I lavori costati 500.000€, in parte stanziati dalla sovrintendenza, hanno interessato gran parte delle sale espositive e nel loro complesso hanno cercato, nei limiti del vincolo, di attuare dei lavori di allestimento che fossero il meno invasivi possibile, a mio avviso ben riusciti nelle sale interne, meno per quanto riguarda il rapporto tra sicurezza e  facciata esterna.

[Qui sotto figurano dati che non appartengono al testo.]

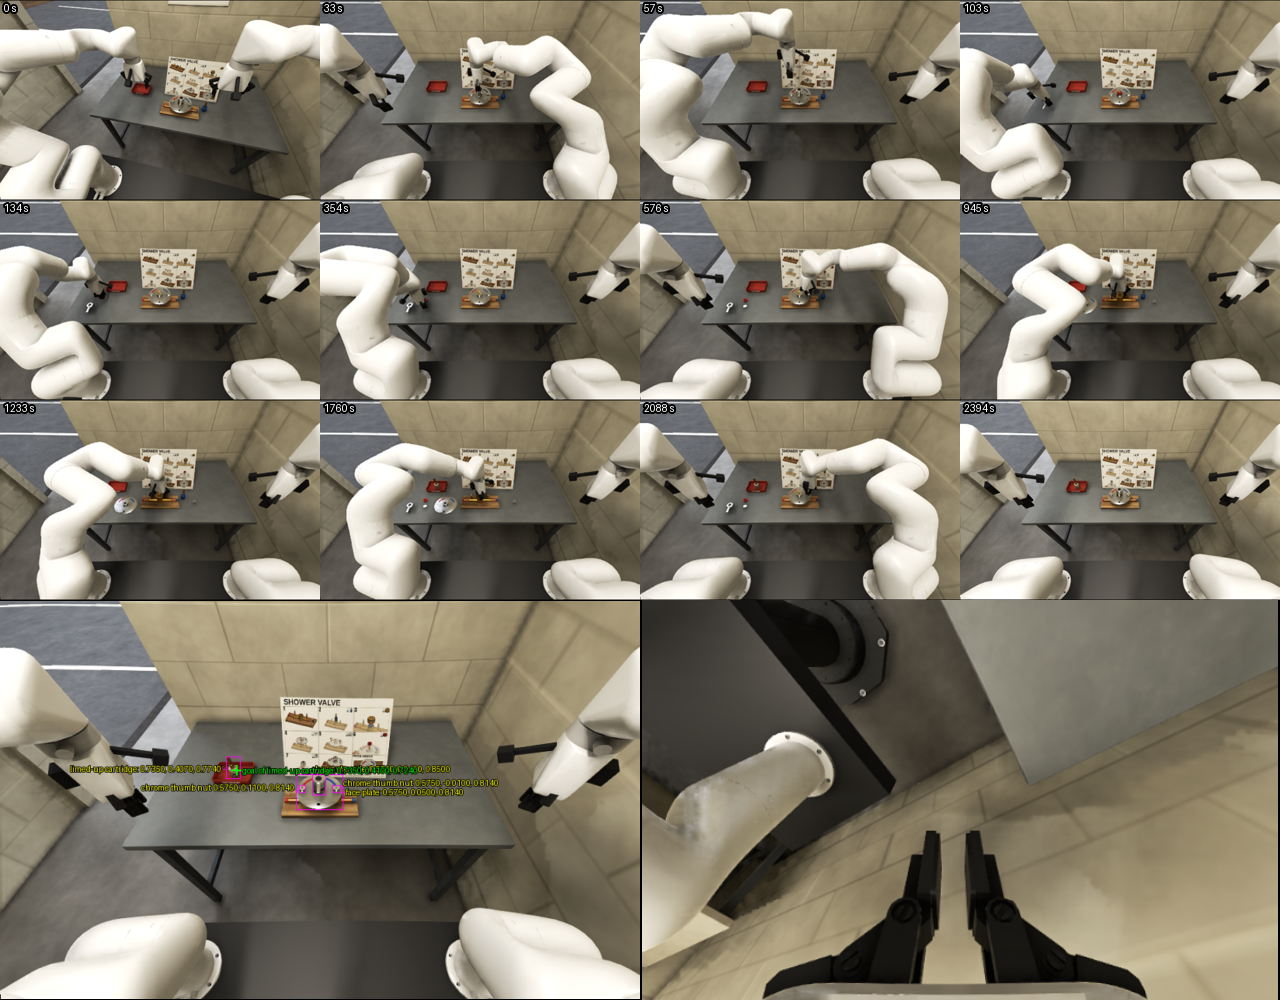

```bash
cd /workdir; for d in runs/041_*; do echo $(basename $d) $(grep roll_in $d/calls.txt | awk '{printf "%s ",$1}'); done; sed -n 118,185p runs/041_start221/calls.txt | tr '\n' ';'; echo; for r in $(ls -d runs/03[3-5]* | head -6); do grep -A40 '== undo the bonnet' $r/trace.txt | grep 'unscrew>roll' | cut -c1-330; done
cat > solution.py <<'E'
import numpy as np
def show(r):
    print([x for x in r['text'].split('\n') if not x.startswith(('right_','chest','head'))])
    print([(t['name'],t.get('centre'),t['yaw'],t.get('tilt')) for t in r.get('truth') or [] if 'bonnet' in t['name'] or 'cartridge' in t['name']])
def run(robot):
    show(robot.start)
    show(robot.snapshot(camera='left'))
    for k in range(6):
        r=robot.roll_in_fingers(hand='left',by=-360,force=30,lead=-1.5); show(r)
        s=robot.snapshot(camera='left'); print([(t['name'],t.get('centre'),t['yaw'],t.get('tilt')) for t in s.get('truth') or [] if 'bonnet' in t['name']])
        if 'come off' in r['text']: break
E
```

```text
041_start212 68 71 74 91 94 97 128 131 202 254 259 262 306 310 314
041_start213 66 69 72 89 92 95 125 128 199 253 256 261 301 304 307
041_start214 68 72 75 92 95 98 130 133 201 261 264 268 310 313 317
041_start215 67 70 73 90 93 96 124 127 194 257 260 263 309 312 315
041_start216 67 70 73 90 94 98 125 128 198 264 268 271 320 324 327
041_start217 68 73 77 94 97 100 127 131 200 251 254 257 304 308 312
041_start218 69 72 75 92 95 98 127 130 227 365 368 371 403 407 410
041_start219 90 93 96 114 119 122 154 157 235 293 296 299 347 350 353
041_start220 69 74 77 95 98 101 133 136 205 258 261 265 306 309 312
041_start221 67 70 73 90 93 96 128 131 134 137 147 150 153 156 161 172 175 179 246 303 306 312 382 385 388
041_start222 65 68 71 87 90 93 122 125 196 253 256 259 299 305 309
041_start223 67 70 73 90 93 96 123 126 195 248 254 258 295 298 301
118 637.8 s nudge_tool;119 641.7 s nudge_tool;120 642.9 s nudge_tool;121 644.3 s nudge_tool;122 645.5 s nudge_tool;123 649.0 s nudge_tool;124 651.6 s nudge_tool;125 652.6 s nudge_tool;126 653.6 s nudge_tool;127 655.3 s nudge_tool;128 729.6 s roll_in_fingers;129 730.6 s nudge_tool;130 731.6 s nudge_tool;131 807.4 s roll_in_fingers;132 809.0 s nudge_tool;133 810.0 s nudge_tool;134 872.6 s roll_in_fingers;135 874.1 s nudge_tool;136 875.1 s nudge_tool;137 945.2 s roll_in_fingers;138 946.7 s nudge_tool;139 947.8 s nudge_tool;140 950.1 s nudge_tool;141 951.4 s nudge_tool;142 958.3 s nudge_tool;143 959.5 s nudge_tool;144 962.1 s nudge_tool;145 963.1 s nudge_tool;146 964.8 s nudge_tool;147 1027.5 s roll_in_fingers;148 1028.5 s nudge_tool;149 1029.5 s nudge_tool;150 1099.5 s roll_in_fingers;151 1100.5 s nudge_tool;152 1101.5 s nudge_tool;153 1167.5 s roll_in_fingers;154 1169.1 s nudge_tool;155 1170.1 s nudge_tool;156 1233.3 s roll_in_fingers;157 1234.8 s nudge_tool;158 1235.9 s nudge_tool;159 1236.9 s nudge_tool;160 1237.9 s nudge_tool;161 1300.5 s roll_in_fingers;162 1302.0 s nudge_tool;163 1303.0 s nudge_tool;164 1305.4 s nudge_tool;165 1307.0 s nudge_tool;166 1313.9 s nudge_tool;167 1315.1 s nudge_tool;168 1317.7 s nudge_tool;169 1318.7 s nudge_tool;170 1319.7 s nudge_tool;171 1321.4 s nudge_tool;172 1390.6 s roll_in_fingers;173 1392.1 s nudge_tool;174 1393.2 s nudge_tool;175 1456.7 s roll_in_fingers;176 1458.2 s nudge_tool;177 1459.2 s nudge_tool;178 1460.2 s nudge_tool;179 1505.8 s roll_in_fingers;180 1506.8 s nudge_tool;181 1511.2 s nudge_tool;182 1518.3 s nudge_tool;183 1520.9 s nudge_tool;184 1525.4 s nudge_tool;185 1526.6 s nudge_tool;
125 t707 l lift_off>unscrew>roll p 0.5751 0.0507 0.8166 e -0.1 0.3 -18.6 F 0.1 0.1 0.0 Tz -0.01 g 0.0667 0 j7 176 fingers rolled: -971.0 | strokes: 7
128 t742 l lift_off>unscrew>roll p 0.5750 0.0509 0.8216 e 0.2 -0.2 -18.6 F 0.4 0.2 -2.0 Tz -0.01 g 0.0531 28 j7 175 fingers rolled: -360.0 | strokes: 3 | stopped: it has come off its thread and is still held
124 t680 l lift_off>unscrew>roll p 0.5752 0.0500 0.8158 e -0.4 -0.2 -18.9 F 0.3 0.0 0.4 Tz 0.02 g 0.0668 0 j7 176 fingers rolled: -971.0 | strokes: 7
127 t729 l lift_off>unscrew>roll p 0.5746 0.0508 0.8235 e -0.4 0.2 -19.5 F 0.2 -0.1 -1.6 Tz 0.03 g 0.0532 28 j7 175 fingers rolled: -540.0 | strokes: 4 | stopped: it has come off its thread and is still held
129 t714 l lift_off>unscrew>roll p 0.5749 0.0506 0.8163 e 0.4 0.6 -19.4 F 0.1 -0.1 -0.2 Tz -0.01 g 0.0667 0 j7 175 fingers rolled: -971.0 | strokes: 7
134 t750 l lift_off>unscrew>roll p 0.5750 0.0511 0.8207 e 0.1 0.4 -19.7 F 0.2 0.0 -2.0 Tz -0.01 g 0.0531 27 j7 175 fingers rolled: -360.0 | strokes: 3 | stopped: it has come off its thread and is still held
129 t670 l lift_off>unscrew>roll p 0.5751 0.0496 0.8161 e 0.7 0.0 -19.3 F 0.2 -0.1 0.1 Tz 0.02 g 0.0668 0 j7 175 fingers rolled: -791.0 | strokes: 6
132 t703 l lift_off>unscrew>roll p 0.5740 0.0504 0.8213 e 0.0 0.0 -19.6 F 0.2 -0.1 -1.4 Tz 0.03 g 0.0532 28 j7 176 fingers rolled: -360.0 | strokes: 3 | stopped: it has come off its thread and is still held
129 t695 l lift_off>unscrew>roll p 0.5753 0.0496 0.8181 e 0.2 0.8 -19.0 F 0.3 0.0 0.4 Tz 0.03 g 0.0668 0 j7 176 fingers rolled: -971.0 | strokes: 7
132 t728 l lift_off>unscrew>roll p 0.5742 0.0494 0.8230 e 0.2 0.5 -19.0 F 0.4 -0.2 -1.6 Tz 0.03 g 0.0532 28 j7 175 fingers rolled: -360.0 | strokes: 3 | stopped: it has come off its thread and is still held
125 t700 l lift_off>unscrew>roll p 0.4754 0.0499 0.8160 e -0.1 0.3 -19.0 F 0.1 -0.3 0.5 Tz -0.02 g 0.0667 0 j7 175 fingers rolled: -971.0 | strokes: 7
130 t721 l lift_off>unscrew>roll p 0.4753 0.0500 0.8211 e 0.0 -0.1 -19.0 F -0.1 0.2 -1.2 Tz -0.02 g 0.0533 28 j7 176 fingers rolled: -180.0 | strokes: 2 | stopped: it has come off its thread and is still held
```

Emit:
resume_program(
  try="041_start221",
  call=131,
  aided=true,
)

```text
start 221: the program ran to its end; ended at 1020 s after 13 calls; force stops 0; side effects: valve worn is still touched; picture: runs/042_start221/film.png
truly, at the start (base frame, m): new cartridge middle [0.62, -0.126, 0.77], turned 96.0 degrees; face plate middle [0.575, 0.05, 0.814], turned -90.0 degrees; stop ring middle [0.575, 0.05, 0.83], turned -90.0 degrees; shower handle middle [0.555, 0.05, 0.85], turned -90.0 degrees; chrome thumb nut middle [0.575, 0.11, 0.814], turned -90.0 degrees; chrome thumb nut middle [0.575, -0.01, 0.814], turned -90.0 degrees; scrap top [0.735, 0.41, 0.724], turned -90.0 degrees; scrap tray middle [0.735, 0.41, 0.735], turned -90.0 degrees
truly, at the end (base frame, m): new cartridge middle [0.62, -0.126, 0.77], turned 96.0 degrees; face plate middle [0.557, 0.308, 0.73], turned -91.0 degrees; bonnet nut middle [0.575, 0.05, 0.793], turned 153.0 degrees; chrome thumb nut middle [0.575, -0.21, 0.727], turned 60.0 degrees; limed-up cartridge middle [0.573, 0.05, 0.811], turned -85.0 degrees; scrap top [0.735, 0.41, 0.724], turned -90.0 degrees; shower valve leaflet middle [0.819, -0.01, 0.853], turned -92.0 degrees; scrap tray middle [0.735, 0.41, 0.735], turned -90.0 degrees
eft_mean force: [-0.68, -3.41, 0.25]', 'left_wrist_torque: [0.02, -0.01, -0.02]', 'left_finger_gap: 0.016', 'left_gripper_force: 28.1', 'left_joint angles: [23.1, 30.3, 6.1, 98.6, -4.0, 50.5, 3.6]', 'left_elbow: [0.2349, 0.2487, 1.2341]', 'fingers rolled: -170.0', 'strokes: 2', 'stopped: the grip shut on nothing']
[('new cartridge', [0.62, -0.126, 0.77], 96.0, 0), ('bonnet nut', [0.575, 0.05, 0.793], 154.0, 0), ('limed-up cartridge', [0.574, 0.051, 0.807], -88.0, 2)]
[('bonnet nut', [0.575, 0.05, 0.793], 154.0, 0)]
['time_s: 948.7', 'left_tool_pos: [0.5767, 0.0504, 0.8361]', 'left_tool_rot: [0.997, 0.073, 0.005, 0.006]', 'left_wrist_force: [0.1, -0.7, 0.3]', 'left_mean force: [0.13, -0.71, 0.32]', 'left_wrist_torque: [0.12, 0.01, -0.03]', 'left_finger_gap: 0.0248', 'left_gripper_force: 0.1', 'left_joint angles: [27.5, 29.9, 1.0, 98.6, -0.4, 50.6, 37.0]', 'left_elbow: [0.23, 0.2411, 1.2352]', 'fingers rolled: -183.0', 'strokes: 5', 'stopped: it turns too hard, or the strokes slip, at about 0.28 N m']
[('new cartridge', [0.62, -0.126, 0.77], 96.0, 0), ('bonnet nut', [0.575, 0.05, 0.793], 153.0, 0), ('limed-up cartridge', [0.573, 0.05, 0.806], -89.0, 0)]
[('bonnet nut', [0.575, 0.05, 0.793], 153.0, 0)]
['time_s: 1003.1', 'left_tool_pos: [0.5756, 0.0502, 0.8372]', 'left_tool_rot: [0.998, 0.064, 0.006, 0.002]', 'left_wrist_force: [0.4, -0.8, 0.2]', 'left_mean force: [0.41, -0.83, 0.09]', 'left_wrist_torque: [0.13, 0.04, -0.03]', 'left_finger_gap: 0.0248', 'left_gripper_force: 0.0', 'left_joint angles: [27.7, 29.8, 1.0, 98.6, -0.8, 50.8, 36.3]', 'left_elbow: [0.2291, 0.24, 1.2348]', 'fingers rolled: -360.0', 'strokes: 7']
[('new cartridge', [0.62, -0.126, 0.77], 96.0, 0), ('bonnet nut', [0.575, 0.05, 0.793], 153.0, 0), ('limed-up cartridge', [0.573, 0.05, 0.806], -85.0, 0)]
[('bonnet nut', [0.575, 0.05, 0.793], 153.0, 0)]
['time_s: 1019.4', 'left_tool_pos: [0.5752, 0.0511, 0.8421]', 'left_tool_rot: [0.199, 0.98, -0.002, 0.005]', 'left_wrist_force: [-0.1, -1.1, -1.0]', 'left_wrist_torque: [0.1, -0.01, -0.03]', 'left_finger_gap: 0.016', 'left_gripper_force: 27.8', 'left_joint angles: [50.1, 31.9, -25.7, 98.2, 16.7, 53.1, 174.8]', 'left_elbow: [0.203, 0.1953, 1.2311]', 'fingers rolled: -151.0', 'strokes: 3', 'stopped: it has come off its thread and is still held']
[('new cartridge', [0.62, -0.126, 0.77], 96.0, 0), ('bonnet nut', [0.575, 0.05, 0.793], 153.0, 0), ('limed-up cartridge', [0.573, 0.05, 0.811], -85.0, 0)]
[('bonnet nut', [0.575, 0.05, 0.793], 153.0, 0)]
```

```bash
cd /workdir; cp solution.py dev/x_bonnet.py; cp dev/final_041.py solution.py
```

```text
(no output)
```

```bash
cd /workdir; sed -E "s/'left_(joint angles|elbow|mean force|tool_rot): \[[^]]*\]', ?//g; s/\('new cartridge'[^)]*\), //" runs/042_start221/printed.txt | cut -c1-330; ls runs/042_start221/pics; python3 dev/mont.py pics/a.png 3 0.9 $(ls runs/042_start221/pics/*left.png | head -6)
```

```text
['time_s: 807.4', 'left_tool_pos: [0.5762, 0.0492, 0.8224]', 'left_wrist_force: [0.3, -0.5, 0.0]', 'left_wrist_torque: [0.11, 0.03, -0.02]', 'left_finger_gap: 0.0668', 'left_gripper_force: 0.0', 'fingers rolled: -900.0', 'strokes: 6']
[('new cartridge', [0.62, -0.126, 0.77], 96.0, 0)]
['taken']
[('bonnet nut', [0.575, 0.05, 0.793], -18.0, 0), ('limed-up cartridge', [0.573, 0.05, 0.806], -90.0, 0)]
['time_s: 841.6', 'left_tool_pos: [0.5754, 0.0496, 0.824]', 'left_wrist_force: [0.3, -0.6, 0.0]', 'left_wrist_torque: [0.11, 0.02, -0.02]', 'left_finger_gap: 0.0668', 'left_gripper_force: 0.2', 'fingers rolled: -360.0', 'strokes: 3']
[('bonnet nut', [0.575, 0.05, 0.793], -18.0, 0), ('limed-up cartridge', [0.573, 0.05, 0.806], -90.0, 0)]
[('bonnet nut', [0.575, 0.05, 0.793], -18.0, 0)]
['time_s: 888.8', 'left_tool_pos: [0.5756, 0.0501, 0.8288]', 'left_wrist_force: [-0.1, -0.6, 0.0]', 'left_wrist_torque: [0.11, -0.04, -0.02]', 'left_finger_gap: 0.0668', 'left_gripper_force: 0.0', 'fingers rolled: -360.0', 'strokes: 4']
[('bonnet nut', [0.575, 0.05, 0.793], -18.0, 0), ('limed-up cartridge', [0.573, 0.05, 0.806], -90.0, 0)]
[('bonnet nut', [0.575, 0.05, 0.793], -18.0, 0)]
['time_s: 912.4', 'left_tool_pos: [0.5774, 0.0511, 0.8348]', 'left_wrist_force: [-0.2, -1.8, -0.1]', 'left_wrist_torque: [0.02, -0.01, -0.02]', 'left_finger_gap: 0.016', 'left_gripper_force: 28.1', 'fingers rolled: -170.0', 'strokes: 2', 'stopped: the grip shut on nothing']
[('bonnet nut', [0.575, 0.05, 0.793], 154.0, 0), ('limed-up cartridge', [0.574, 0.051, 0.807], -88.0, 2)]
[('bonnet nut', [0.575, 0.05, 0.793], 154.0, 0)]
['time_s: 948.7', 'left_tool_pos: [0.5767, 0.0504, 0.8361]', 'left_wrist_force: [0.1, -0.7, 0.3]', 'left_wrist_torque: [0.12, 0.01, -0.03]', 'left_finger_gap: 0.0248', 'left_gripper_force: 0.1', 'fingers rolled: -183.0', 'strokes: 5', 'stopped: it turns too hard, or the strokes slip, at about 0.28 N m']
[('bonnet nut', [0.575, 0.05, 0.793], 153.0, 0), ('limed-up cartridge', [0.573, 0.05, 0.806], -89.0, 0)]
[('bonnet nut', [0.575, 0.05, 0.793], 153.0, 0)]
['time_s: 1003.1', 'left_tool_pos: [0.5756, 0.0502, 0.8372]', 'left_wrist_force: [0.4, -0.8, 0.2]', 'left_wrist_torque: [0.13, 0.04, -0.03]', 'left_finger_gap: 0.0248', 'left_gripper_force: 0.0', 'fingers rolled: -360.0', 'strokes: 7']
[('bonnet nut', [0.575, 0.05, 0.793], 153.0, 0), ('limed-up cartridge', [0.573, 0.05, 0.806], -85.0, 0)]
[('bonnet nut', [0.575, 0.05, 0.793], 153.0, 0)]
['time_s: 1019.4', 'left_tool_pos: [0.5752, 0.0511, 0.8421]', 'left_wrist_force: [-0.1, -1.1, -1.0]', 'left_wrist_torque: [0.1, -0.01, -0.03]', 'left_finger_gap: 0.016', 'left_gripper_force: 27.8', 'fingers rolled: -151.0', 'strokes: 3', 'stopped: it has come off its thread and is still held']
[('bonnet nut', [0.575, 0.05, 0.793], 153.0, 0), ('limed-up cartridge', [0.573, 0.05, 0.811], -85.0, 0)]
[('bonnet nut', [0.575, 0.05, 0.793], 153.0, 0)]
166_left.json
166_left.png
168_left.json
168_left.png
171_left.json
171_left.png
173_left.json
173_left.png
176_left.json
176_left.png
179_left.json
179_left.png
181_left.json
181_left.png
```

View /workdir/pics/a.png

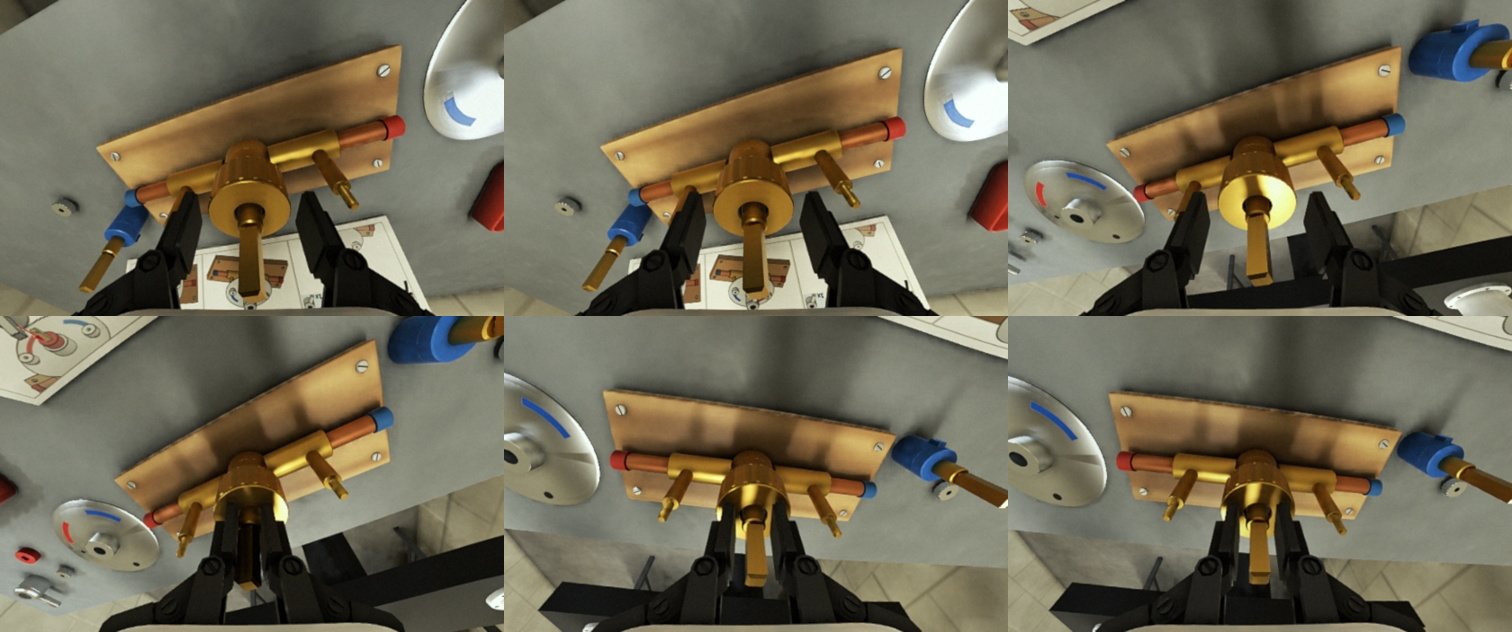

L’altro edificio preso in considerazione è la palazzina di Libera ad Ostia, costato complessivamente 200.000€, ad opera di privati e quindi un budget che non lasciava spazio ad errori. L’architetto Rinaldi, che si è occupata dei lavori ci ha spiegato le difficili condizioni in cui versava l’edificio, in quanto essendo di privati e non sottoposto a vincoli era abbandonato a se stesso. Il lavoro si è incentrato soprattutto nelle aree comuni, compresa la facciata. Questa versava in condizioni critiche a seguito di una tinteggiatura al quarzo veramente dannosa, in quanto dopo alcuni anni provoca delle “esplosioni di intonaco”, lasciando profonde lacune. Ciò ha comportato un lavoro di rimozione delle superfici intonacate e ripristino di un intonaco biologico del colore iniziale, attenendosi alle fonti e alle analisi di laboratorio; altro intervento ha riguardato la rimozione e sostituzione delle ringhiere, poiché la tinta al quarzo aveva portato in superficie i ferri di ancoraggio, proponendo una zincatura a caldo perché ha migliorie resistenza alla salsedine, però per errore del fabbro sono stati costretti a rifarle, mentre quelle sul fronte laterale sono state realizzate più corte di circa 20 cm. Sono stati sostituiti gli infissi dove possibile e la recinzione, sulla base dei disegni originali. La comparsa di micro fessure ha comportato una nuova ritinteggiatura delle facciate, con preventivo lavaggio, in modo da far aderire meglio l’intonaco lavando le impurità.

Questi “doppi” interventi sono andati a discapito di altri, in quanto sarebbero andati oltre lo stretto mergine del budget. D’altro canto il restauro ha significato una sostanziale riqualificazione dell’edificio.